O jornal deu ontem uma boa pancada na PEC aloprada do deputado petista que submete decisões do Supremo ao Congresso e até a plebiscito. Acusou seu óbvio viés autoritário e invasão de competências. Mas aí cometeu o pecado de criticar também o ministro Gilmar Mendes, que teria exorbitado da competência do STF ao conceder liminar a mandado de segurança contra o projeto que limita a criação de novos partidos e concede a Dilma Rousseff quase o monopólio do tempo de TV em 2014.

Foi um mau passo. Ouso dizer que o editorialista não leu a liminar concedida por Mendes. A integra está aqui.
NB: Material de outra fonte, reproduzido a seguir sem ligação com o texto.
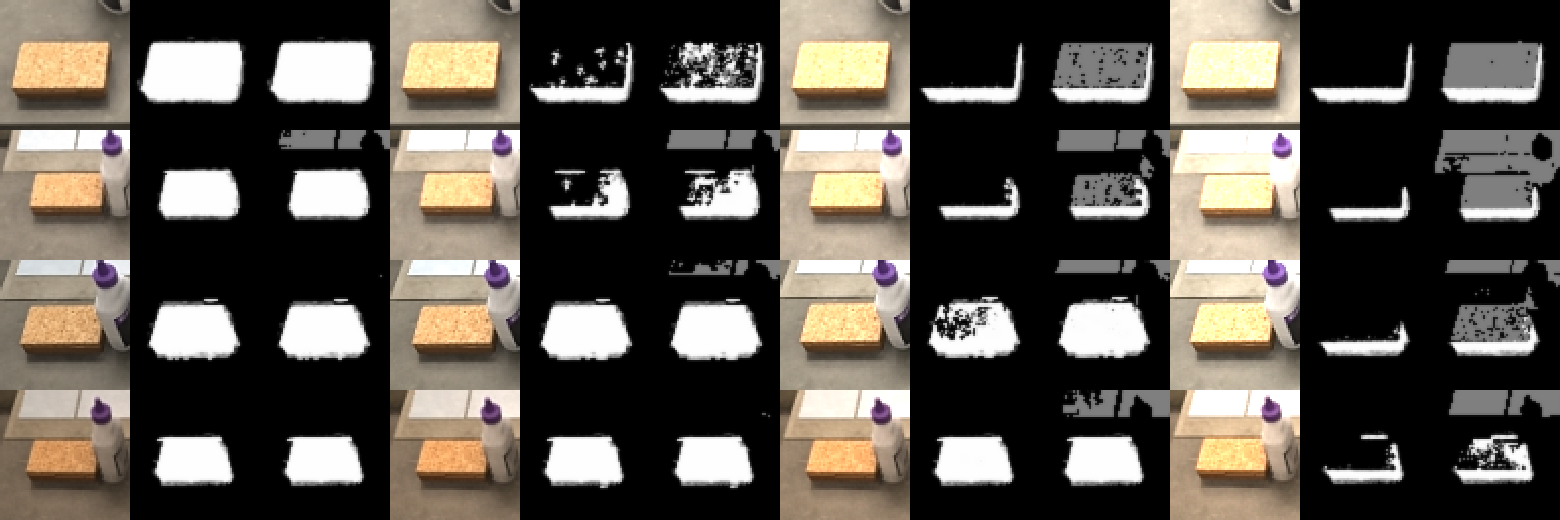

Em primeiro lugar, o Supremo detém o controle de constitucionalidade de atos do Legislativo quando estes disserem respeito, como é o caso, a bens protegidos pela Constituição. Assim, não há usurpação nenhuma. O ministro cita longuíssima jurisprudência para demonstrar que “é também firme o posicionamento desta Corte no sentido do cabimento de mandado de segurança para ‘coibir atos praticados no processo de aprovação de leis e emendas constitucionais que não se compatibilizam com o processo legislativo constitucional”.

Cumpre considerar que o Legislativo não tem competência para cassar prerrogativas constitucionais do Supremo, mas o Supremo pode, sim, coibir atos do Parlamento incompatíveis com a Constituição. “Ah, mas caberia uma liminar?” Ora, cabe quando se percebe que uma aberração está sendo praticada a toque de caixa, em regime de urgência, como se a celeridade corrigisse os vícios de origem.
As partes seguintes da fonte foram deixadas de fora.